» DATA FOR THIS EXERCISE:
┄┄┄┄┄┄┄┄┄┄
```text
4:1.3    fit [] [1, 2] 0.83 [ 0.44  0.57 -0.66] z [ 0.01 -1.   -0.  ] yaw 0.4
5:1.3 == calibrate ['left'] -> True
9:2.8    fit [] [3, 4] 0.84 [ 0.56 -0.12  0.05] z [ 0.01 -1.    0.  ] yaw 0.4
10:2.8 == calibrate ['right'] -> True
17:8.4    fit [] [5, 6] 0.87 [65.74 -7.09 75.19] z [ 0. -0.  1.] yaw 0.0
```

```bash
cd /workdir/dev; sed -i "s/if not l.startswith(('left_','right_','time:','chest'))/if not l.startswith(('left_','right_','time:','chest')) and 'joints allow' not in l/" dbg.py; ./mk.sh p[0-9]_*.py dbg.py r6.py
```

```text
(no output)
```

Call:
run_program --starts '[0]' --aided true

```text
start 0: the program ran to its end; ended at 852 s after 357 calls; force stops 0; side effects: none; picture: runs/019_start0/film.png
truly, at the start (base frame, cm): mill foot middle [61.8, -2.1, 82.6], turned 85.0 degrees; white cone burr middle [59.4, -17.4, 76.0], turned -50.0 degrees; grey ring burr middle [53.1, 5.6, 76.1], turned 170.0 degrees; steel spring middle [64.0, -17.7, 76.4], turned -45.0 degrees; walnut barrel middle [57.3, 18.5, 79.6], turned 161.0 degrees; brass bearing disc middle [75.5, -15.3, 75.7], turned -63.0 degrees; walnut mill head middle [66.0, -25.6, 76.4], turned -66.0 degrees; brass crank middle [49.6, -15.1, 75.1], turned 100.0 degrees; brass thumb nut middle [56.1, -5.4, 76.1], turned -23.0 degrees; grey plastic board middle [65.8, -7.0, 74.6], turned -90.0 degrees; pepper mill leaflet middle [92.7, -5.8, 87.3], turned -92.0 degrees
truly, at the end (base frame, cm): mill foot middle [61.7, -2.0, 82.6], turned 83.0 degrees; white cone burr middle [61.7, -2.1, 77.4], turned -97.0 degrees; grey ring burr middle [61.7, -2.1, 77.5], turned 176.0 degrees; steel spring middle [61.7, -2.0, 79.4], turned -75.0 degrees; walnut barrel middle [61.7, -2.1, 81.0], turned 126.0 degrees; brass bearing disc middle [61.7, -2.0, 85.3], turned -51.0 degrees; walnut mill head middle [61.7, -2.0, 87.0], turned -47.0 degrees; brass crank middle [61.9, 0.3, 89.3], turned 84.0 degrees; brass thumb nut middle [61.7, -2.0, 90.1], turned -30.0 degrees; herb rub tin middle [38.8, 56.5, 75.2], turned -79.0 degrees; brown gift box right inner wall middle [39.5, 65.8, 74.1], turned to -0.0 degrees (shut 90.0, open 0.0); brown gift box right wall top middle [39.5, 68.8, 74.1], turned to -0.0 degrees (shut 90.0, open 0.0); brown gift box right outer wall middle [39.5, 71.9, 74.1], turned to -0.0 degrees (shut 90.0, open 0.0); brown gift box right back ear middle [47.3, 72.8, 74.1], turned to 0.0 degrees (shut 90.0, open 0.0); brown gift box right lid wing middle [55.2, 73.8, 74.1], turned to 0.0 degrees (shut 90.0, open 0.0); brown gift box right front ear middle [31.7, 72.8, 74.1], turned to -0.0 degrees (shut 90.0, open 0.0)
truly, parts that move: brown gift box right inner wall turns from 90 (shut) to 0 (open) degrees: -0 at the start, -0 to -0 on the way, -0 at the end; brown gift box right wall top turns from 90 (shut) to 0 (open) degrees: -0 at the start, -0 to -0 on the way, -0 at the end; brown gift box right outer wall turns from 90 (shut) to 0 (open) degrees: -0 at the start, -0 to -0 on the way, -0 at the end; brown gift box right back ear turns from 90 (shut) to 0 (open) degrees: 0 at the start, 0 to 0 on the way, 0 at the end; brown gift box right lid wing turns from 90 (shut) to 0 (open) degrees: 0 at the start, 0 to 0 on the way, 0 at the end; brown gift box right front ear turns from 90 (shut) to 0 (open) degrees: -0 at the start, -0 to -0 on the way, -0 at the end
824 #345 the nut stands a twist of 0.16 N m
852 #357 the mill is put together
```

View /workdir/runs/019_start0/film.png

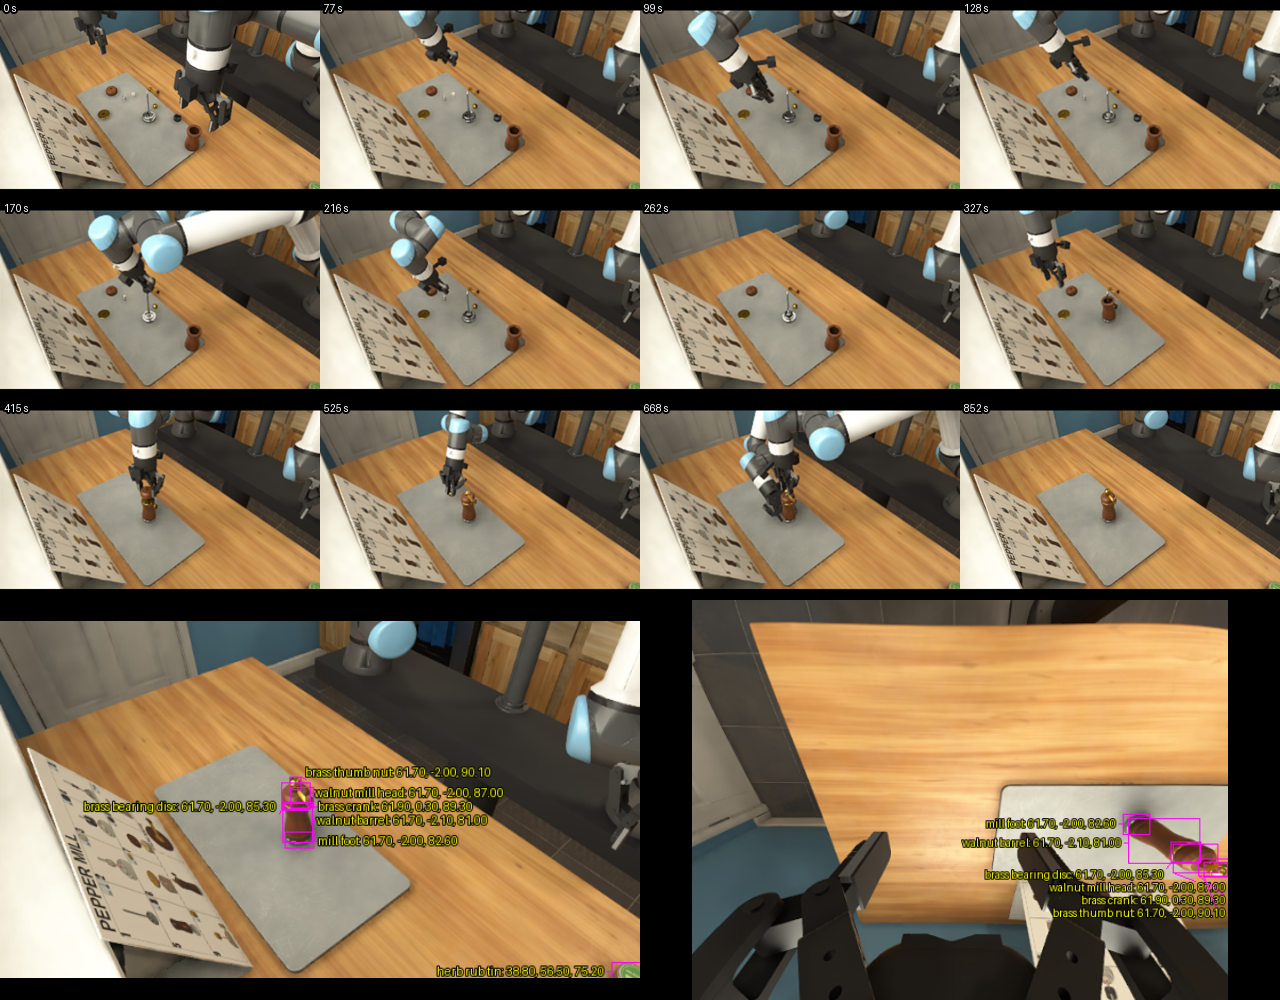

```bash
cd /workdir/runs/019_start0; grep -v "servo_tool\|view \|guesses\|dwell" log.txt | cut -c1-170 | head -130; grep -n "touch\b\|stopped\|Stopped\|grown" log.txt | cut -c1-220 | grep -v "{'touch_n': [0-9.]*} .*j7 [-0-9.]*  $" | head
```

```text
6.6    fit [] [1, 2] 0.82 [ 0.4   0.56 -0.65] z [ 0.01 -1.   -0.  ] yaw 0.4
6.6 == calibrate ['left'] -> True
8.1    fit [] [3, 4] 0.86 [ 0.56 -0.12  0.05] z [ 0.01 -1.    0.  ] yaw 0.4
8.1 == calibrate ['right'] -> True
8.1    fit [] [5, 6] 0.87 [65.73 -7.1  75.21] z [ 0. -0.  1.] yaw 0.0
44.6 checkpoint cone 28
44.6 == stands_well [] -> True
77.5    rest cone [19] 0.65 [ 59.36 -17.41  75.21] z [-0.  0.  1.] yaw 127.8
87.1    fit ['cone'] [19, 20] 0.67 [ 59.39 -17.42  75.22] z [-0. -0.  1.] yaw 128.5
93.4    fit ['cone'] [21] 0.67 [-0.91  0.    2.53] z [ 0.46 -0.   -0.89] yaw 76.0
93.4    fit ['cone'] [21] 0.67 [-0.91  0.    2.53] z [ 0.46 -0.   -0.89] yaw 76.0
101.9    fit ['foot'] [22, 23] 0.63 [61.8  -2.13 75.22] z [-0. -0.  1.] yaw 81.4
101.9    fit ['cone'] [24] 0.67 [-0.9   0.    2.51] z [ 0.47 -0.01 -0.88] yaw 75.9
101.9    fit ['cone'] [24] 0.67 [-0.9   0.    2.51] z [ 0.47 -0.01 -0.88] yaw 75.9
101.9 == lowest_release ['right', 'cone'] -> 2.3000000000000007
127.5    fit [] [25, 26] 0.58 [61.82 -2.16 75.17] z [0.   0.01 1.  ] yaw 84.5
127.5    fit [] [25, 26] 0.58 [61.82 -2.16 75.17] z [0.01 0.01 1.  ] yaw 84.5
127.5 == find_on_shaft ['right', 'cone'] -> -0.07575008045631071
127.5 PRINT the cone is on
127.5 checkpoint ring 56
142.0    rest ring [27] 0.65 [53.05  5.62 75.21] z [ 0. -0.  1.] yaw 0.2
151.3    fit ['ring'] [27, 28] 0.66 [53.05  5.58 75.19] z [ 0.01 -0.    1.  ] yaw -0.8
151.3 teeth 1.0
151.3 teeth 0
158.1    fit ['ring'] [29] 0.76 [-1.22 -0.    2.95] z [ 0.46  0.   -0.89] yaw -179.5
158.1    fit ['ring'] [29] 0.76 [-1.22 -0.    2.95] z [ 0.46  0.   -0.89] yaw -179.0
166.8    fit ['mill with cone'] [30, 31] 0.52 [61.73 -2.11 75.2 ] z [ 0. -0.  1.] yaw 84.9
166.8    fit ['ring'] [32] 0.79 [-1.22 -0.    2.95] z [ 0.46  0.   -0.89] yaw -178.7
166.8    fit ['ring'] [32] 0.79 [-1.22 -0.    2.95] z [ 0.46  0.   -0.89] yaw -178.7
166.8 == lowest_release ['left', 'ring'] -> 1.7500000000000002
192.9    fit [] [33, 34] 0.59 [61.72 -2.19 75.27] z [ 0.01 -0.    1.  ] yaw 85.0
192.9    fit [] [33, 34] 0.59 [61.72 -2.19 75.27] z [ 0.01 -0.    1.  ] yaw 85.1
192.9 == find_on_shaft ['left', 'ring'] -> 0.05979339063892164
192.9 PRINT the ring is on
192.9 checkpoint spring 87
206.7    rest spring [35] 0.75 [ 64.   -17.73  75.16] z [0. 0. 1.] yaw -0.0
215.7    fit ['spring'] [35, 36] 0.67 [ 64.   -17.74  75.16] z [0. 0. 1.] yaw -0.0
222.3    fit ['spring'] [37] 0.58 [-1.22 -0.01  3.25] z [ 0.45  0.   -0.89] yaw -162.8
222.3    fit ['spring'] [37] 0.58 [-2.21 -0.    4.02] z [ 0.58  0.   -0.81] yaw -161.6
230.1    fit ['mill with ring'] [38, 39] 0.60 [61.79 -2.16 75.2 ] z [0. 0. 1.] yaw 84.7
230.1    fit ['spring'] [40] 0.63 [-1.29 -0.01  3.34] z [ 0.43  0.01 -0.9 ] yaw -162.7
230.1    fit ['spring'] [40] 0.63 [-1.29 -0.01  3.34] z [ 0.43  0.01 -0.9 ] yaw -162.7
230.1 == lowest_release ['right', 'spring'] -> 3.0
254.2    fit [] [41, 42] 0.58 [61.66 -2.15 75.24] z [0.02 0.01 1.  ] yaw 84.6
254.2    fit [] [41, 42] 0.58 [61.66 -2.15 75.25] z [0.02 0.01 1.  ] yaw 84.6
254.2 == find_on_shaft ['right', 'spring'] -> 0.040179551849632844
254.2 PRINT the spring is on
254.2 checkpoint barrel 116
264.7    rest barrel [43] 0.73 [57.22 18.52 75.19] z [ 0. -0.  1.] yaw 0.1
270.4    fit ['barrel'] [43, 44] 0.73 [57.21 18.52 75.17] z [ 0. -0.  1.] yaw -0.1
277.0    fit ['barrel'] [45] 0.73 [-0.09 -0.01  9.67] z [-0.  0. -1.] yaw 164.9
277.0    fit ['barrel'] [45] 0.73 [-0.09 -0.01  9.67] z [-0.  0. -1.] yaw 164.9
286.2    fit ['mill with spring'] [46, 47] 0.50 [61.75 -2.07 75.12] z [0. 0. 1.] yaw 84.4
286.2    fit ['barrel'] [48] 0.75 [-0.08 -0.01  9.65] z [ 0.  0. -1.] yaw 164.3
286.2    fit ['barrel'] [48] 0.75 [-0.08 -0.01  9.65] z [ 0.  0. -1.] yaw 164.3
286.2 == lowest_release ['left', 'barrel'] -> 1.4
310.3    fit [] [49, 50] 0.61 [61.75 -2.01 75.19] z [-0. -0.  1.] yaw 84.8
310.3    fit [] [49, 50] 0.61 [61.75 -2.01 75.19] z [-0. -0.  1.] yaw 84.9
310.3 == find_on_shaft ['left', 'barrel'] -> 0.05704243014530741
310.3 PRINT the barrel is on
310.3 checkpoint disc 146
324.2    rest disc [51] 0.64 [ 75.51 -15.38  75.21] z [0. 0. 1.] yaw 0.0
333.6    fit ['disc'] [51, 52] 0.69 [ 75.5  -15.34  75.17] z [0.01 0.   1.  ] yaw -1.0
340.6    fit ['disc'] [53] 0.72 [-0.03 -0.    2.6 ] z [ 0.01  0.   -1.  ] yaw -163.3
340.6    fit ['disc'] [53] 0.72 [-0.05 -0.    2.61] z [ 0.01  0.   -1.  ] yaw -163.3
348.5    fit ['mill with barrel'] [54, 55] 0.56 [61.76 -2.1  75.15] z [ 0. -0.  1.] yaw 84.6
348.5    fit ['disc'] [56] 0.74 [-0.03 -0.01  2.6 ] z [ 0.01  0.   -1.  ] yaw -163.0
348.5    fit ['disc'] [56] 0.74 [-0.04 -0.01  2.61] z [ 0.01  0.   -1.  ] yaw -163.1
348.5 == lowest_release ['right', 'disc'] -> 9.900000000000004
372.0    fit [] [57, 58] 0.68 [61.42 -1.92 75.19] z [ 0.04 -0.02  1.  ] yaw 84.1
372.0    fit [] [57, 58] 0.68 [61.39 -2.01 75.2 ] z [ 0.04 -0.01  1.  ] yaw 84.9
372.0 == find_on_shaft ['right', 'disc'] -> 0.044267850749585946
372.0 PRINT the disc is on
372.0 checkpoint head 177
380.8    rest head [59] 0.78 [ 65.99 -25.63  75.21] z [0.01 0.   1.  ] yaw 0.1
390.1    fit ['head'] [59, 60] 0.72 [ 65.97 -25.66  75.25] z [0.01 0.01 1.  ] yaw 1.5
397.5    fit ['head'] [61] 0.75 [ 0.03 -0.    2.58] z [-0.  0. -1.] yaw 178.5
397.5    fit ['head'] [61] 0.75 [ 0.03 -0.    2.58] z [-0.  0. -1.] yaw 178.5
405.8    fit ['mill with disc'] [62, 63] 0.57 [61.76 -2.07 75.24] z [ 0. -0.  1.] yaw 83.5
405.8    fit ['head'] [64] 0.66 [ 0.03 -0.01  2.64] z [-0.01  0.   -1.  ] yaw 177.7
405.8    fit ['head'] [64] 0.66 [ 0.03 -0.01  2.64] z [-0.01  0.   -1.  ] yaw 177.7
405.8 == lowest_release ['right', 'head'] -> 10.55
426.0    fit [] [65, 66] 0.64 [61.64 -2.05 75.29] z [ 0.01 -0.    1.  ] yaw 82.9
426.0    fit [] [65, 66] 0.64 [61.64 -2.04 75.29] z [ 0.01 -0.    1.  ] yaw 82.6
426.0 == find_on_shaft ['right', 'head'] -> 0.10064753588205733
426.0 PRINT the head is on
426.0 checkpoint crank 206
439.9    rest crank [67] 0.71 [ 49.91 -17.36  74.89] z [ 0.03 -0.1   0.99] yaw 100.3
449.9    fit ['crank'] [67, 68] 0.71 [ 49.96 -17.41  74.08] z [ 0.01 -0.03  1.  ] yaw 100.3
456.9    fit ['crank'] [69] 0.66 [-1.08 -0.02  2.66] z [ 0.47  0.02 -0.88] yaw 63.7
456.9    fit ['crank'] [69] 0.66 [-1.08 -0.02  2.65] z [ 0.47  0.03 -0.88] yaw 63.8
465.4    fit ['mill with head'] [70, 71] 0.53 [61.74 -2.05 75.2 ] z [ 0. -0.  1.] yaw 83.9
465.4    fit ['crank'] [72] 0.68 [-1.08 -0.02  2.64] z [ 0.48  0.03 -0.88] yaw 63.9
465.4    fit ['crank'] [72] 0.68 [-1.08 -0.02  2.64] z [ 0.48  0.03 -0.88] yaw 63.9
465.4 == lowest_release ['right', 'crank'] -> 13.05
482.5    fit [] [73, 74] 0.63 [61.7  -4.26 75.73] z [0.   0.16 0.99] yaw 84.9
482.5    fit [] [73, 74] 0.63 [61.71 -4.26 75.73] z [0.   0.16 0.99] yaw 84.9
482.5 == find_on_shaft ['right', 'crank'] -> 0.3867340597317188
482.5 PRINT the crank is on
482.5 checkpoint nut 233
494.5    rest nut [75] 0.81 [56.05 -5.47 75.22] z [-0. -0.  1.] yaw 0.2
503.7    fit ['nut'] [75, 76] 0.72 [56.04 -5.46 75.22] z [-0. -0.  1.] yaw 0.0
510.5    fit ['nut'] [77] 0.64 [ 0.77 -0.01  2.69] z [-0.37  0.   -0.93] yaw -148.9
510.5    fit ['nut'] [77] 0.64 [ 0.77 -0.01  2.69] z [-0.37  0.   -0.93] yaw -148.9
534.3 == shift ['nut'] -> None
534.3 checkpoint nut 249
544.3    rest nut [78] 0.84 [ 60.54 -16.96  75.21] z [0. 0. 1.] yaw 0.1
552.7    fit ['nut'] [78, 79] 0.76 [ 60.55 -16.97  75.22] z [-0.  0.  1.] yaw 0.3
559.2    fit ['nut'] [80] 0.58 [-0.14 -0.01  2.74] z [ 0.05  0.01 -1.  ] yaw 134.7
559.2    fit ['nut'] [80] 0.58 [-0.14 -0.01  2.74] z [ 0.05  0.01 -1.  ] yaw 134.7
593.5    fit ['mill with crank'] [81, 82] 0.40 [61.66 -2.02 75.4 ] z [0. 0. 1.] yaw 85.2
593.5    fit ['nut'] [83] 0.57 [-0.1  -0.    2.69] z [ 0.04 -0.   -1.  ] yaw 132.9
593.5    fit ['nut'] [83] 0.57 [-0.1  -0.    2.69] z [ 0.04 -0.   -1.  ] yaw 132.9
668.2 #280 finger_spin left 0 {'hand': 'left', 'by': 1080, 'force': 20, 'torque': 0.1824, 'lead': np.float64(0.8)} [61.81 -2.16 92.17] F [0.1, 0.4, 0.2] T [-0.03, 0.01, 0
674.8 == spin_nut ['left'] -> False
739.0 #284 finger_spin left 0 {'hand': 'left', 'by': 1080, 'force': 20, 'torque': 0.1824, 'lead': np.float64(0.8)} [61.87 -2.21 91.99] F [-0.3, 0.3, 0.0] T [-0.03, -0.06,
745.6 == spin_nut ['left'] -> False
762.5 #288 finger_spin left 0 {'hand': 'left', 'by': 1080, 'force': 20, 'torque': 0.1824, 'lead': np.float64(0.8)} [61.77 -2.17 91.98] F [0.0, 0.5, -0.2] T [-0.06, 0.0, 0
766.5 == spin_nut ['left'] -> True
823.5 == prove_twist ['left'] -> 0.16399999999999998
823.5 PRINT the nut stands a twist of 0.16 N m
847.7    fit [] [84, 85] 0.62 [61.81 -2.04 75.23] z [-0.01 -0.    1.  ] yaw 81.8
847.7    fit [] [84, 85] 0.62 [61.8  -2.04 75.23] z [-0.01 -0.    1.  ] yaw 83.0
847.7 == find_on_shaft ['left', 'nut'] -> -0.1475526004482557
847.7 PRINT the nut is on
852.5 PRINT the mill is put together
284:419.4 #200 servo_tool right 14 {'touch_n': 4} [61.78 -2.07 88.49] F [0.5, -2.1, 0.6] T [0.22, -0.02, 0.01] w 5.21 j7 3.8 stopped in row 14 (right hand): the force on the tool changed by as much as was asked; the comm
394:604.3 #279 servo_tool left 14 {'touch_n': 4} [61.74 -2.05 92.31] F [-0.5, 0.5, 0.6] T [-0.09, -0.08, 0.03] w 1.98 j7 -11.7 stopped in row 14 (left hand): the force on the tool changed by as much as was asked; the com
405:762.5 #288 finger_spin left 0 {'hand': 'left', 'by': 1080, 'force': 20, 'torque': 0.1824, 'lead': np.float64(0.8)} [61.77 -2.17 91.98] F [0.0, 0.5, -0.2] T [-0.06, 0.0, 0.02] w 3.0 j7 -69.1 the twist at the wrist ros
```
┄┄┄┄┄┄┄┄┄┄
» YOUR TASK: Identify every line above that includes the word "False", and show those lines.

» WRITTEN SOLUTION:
674.8 == spin_nut ['left'] -> False
745.6 == spin_nut ['left'] -> False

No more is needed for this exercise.